À vista, na imagem, saltam a fotografia e a assinatura de Martin Luther King, um dos mais notáveis defensores dos direitos da comunidade afro-americana, nos Estados Unidos. Logo depois, as palavras, talvez de compreensão difícil para os fãs do ativista político: “Como é que o ‘sonho’ sobrevive se matarmos as crianças? Cada bebé abortado é como um escravo no ventre da mãe. Ela é que decide o destino dele, ou dela.”.
Vinda de uma pessoa que, até à morte, defendeu os direitos individuais e das minorias, a tomada de posição pode gerar revolta, sobretudo nos que reconhecem e acreditam na luta de Luther King. Porém, os tempos eram outros e o que parece, hoje, natural para muitos, poderia ser uma questão complexa para a maioria, há mais de cinquenta anos.
A verdade é que alguma coisa não bate certo, desde o início. Apesar de a citação estar associada a uma imagem e a uma assinatura de King, ela não é contextualizada no meme. Não há referência a algum discurso, entrevista ou comentário de onde possa ter sido retirada. Além disso, nos anos 60 o aborto ainda não era um assunto de debate público, pelo que se vai tornando improvável a imagem ser completamente fiel à realidade.
As palavras de King não são, de todo, consonantes com a tomada de opinião que lhe é atribuída na imagem que tem sido viral nas redes sociais.
O site de verificação de factos “Truth or Fiction” fez uma pesquisa e garante que não localizou alguma tomada de posição do Nobel da Paz sobre o aborto. Mais: descobriu que em 1966 a Federação Americana de Planeamento Familiar lhe atribuiu o prémio Margaret Sanger, a enfermeira e sexóloga responsável pela popularização do conceito de “controlo de natalidade” nos Estados Unidos. A distinção era atribuída a quem se fizesse notar na promoção da saúde reprodutiva e na defesa dos direitos sobre a reprodução.

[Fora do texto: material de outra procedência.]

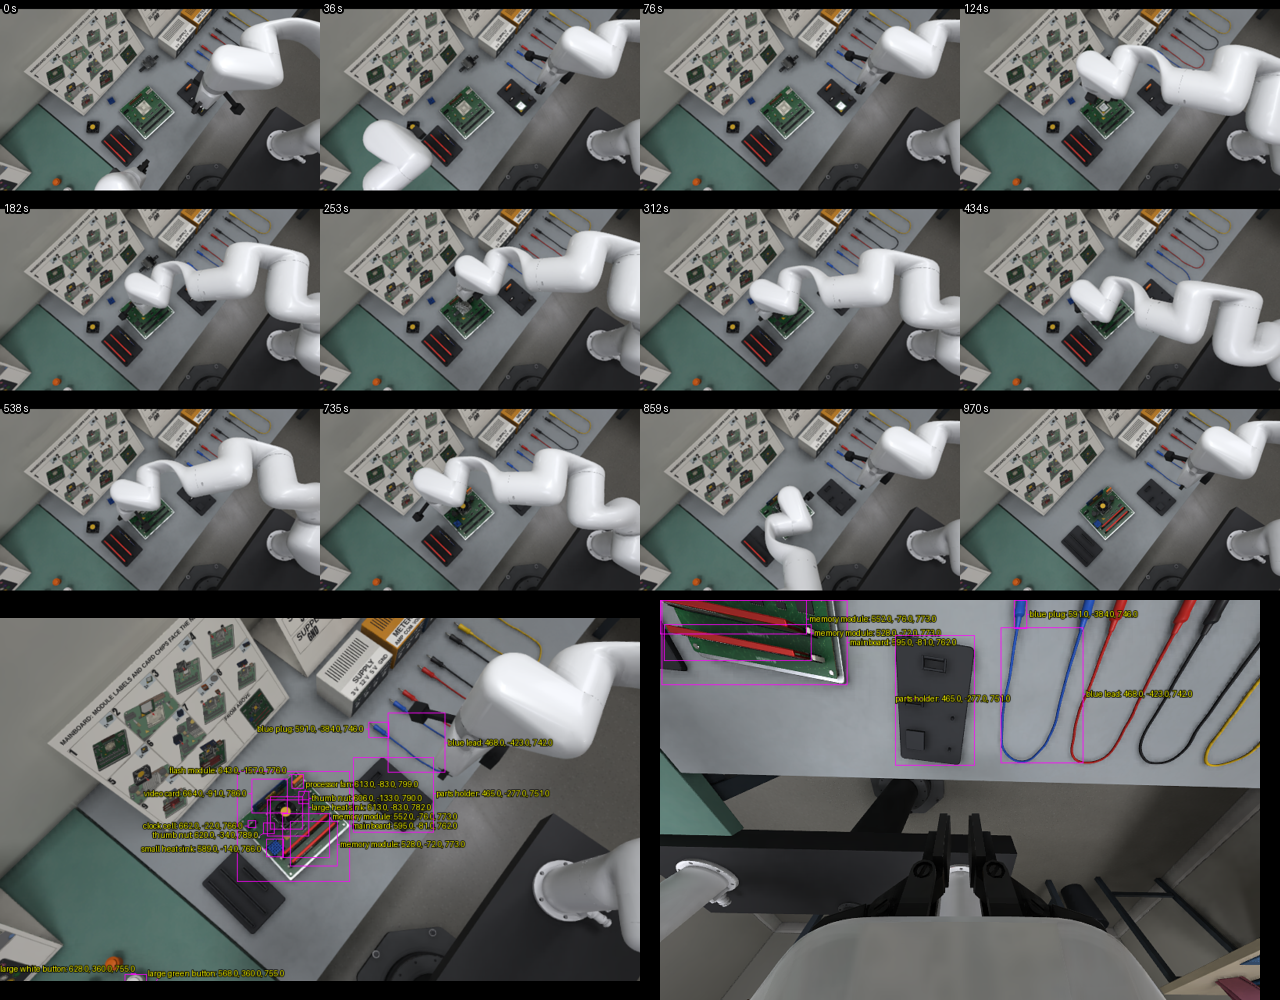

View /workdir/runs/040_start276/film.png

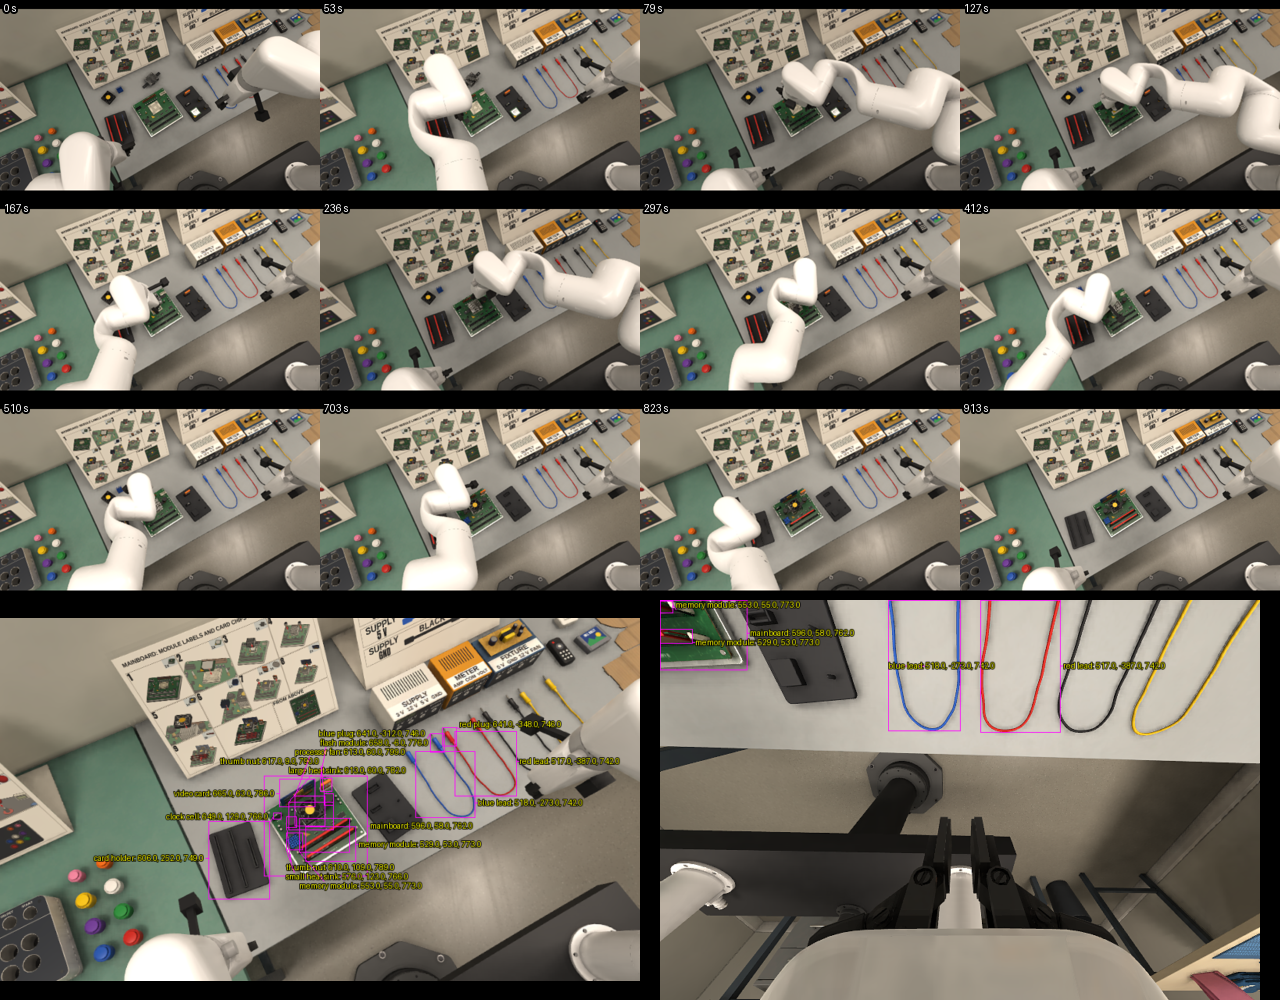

No site da associação de planeamento familiar é possível encontrar uma carta de Martin Luther King, a agradecer a distinção: “Estou muito feliz por receber o prémio Margaret Sanger e posso garantir que esta distintiva honra vai levar-me a trabalhar ainda mais para construir um reino de justiça e uma lei de amor para toda a nação”.
Ora, as palavras de King não são, de todo, consonantes com a tomada de opinião que lhe é atribuída na imagem que tem sido viral nas redes sociais. Ainda assim, o site “Truth or Fiction” avança que não são inventadas. É certo que não foram ditas na década de 60, muito menos têm alguma coisa que ver com o famoso discurso “I have a dream”, proferido pelo ativista em 1963, em Washington. As palavras são, na verdade, da autoria do site antiaborto “Live Action”, no seguimento de uma declaração da sobrinha de Martin Luther King, em 2017.
Alveda King disse, a um outro site antiaborto: “Ó Deus, o que é que Martin Luther King, que sonhou em ter as suas crianças julgadas pelo conteúdo do seu carácter, faria se tivesse vivido a ver o conteúdo de milhares de crânios de crianças ser esvaziado para dentro de cavernas, sem fundo, dos defensores do aborto?”
Graças à alteração à lei do aborto em Nova Iorque, a interrupção voluntária da gravidez vai ser retirada do código penal. O aborto passará a ser tratado como uma questão de saúde pública e as mulheres cujo feto não seja viável ou cuja saúde própria esteja em risco vão poder abortar, mesmo com mais de 24 semanas de gestação.
O site pró-vida reforça a declaração de Alveda com uma reflexão própria: “Como é que o ‘sonho’ sobrevive se matarmos crianças? Cada bebé abortado é como um escravo no ventre da mãe. A mãe decide o destino dele, ou dela. Se o sonho do Dr. Martin Luther King está vivo, as nossas crianças têm de viver. As nossas mães escolhem a vida.”
Portanto, a frase antiaborto, cuja autoria é apontada a Martin Luther King, não passa de uma acha na grande fogueira contra a autodeterminação da mulher, atirada por um grupo pró-vida. Para ganhar força e visibilidade, o autor da consideração faz uso de uma das figuras mais consensuais da história contemporânea. O timing parece perfeito, pois a citação surge nos dias seguintes ao aniversário do ativista e ao feriado em nome próprio.
Graças à alteração à lei do aborto em Nova Iorque, a interrupção voluntária da gravidez vai ser retirada do código penal. O aborto passará a ser tratado como uma questão de saúde pública e as mulheres cujo feto não seja viável ou cuja saúde própria esteja em risco vão poder abortar, mesmo com mais de 24 semanas de gestação. Antes, para concretizar um aborto numa gravidez avançada, as mulheres de Nova Iorque tinham de viajar para outros estados, um processo considerado de extrema violência, não só a nível psicológico, como a nível financeiro.